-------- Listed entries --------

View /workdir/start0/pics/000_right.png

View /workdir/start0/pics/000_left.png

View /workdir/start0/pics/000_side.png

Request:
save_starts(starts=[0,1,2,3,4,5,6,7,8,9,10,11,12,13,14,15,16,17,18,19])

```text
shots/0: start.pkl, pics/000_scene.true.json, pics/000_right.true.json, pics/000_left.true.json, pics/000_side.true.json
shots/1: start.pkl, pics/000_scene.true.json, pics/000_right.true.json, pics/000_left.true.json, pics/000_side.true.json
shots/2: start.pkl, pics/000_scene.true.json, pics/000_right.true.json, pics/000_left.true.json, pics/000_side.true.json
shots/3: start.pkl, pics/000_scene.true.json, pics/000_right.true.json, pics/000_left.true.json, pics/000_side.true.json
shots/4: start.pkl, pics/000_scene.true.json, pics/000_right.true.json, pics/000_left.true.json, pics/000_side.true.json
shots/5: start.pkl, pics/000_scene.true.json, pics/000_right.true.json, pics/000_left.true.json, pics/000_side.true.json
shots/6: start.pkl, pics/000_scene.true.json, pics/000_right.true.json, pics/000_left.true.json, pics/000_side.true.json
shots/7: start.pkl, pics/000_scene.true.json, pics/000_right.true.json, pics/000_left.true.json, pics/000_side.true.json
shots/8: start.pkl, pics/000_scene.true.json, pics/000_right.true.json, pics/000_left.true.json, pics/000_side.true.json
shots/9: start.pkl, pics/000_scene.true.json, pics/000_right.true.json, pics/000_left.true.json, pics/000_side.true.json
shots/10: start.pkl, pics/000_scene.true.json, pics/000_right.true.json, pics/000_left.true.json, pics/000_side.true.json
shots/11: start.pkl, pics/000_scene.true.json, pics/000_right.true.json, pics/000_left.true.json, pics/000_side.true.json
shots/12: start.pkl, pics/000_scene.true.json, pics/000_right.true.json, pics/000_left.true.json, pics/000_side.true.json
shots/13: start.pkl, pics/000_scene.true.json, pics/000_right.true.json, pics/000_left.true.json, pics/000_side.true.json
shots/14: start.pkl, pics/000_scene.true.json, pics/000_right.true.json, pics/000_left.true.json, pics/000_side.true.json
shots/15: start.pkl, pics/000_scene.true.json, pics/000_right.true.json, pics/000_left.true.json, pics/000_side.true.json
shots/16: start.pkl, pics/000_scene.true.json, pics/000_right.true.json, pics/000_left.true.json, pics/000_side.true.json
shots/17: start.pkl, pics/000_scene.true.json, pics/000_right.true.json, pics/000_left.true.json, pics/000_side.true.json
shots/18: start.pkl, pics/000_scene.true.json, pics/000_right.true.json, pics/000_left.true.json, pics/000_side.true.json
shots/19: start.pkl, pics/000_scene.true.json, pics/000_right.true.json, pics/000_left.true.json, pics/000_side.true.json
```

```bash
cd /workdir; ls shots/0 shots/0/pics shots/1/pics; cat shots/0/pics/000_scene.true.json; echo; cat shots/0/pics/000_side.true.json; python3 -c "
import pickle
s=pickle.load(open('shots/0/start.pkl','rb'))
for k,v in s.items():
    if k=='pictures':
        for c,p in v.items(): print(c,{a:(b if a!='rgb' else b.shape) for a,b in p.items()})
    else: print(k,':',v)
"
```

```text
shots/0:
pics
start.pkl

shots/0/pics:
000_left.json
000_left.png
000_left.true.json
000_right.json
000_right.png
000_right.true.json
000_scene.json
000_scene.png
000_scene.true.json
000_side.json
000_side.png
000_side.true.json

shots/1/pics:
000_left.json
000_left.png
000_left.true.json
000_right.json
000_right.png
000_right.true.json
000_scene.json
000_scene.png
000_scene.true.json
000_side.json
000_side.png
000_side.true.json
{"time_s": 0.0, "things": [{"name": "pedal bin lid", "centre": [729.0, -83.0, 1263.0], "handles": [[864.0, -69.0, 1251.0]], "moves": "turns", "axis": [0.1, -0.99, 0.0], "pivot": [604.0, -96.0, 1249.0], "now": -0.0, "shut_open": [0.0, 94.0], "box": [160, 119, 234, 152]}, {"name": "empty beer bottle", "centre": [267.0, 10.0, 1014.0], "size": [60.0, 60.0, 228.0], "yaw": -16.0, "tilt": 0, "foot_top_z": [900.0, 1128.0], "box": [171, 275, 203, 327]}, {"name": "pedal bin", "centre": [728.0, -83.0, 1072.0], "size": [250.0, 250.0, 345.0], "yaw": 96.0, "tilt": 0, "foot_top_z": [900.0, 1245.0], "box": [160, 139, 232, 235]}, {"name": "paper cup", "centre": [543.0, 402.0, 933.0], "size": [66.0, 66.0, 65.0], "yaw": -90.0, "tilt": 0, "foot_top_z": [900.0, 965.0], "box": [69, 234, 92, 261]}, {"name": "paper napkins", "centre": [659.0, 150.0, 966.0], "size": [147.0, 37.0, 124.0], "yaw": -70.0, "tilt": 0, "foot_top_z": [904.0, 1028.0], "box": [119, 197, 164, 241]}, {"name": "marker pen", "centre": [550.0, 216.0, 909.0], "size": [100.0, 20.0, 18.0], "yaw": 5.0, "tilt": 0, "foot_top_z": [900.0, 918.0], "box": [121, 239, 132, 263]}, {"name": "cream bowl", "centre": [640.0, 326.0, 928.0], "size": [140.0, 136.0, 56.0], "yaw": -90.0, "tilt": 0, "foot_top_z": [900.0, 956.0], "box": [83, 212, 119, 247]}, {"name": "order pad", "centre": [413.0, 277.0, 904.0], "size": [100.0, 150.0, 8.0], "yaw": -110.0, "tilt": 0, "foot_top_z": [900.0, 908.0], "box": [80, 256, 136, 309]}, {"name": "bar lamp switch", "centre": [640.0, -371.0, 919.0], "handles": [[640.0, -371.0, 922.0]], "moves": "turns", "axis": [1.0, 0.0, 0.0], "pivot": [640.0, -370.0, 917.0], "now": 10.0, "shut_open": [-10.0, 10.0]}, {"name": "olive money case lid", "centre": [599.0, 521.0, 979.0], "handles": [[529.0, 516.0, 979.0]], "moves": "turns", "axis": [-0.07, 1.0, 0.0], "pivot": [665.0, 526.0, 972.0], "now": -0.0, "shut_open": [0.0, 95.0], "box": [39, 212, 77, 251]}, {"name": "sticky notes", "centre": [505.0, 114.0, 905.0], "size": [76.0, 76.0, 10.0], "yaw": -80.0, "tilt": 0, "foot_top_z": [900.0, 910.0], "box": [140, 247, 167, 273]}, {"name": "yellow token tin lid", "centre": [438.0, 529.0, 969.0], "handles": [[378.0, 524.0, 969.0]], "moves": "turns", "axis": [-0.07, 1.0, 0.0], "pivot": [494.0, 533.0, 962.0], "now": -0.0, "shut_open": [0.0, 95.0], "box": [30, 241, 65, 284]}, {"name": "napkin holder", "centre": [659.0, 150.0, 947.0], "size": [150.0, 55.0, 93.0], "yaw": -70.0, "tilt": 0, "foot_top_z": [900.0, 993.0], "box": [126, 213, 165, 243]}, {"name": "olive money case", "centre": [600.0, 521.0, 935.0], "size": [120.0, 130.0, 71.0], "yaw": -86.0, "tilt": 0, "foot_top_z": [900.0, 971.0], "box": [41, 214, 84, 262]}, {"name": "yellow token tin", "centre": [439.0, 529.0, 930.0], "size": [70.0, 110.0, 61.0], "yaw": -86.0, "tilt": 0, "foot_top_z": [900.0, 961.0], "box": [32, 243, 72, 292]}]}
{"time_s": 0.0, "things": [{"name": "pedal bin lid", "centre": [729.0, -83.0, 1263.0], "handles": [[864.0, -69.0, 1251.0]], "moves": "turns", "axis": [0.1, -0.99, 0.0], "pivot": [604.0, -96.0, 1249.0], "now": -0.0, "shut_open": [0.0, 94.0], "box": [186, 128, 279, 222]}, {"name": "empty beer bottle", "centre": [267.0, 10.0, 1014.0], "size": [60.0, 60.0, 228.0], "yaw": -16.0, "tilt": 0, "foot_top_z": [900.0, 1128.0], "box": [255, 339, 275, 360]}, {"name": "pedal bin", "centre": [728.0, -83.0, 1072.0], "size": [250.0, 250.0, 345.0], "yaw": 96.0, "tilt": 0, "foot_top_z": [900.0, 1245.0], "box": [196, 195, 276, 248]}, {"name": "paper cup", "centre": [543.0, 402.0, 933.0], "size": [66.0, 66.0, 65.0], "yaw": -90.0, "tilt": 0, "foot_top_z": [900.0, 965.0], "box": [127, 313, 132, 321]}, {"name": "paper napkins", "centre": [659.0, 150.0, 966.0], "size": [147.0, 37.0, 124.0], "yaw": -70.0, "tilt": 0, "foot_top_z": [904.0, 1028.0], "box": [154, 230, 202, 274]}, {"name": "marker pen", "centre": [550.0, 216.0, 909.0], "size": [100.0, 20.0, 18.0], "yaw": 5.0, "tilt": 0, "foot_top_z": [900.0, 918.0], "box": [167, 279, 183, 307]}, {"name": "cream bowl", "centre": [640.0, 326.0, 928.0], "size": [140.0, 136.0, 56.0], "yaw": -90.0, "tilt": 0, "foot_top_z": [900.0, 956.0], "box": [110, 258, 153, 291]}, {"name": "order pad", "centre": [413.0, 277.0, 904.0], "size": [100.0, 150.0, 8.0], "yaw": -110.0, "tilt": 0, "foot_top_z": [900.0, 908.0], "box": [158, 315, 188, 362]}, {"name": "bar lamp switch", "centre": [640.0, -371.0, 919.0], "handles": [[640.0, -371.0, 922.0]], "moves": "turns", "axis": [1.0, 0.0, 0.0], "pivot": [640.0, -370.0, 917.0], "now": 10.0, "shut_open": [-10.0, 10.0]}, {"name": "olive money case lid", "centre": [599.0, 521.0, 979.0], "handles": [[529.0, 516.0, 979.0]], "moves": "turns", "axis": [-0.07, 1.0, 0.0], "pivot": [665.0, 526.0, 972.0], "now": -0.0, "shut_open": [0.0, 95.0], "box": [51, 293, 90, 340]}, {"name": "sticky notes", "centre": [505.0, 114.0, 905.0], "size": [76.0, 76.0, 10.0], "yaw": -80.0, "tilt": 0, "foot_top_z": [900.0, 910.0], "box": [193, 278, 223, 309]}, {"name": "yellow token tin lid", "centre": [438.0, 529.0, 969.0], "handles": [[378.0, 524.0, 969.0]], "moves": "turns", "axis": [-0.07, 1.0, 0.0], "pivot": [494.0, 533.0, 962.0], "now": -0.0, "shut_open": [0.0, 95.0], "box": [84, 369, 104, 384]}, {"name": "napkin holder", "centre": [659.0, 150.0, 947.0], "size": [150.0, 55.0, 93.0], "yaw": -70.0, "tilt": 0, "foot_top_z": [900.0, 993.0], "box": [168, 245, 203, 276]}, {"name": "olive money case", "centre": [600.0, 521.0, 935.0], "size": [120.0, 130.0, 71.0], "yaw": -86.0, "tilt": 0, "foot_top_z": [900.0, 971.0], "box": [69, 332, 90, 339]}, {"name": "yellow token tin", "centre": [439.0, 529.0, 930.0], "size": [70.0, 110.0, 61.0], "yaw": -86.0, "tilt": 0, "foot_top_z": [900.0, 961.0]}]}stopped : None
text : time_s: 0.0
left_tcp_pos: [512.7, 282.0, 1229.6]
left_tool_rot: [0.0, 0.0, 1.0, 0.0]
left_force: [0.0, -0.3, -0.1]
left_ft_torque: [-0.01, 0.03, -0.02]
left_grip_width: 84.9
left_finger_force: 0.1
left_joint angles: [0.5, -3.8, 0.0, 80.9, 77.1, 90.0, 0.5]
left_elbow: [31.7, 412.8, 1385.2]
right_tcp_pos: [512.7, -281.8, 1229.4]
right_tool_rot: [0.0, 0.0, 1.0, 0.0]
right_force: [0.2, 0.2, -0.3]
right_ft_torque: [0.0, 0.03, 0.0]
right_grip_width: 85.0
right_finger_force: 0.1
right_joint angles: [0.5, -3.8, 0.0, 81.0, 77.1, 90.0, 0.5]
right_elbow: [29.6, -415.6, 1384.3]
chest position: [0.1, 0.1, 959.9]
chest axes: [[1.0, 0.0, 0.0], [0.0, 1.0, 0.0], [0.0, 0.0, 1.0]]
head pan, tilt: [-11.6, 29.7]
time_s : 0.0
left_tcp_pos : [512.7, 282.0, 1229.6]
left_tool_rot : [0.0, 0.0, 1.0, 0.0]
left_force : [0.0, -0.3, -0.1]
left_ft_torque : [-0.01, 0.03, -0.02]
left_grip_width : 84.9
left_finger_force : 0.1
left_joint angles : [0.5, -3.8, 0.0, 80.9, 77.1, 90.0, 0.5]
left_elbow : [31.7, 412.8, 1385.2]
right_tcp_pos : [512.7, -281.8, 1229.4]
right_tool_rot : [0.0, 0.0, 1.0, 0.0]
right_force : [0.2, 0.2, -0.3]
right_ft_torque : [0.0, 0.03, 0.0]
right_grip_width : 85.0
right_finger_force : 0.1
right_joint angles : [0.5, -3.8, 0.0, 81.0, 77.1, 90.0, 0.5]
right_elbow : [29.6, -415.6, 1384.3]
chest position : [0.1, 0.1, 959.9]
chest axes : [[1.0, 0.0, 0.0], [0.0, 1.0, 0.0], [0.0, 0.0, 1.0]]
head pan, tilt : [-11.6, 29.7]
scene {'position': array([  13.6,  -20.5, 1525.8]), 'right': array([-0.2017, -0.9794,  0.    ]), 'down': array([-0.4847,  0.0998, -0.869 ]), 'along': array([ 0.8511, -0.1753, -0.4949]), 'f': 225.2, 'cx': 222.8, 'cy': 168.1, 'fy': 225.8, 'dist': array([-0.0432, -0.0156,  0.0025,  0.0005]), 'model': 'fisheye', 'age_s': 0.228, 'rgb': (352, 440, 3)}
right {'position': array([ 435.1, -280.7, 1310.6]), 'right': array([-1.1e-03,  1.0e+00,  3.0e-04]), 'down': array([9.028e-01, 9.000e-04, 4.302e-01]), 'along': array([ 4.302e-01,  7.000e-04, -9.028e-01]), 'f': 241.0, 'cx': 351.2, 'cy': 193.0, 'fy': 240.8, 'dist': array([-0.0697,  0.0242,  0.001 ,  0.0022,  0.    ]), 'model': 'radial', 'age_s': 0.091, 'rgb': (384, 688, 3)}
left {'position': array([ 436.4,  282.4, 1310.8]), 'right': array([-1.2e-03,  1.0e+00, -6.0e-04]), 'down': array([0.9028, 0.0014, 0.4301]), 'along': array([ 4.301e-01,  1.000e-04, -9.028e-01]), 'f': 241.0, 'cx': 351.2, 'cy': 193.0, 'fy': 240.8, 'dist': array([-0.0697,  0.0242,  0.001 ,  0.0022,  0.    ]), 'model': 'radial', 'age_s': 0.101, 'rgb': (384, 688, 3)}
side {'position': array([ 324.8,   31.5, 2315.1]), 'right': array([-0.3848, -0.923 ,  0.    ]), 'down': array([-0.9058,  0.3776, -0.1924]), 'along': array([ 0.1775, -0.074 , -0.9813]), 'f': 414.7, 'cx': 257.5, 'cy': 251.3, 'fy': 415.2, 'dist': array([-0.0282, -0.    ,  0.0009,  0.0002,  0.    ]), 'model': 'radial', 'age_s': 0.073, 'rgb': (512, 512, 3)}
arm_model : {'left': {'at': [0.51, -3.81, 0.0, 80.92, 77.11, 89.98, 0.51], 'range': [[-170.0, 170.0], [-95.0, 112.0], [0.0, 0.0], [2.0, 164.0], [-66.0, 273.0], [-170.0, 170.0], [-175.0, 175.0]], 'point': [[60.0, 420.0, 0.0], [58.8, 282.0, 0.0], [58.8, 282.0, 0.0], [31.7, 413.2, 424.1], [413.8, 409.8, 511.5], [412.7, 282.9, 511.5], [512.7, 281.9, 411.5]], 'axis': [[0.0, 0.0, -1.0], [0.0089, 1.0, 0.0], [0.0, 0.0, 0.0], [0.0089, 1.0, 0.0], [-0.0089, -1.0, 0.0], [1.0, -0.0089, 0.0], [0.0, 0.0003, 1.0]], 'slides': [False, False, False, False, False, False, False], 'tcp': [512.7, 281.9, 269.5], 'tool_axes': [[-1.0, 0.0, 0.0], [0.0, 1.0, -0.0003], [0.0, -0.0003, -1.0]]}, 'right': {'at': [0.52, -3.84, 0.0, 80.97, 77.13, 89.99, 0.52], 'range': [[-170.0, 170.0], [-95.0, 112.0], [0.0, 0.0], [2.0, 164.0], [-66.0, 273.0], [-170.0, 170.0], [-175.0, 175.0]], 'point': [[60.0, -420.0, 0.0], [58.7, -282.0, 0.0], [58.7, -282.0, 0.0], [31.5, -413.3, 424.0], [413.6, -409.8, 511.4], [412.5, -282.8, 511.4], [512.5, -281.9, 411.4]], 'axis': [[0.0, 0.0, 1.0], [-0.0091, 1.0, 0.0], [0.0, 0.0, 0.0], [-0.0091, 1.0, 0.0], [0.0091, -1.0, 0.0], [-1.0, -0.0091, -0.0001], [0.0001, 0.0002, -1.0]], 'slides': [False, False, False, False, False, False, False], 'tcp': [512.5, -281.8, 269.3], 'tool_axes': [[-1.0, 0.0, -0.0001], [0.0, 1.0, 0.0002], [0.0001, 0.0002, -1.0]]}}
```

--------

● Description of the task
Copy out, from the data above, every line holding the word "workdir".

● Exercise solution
View /workdir/start0/pics/000_right.png
View /workdir/start0/pics/000_left.png
View /workdir/start0/pics/000_side.png
cd /workdir; ls shots/0 shots/0/pics shots/1/pics; cat shots/0/pics/000_scene.true.json; echo; cat shots/0/pics/000_side.true.json; python3 -c "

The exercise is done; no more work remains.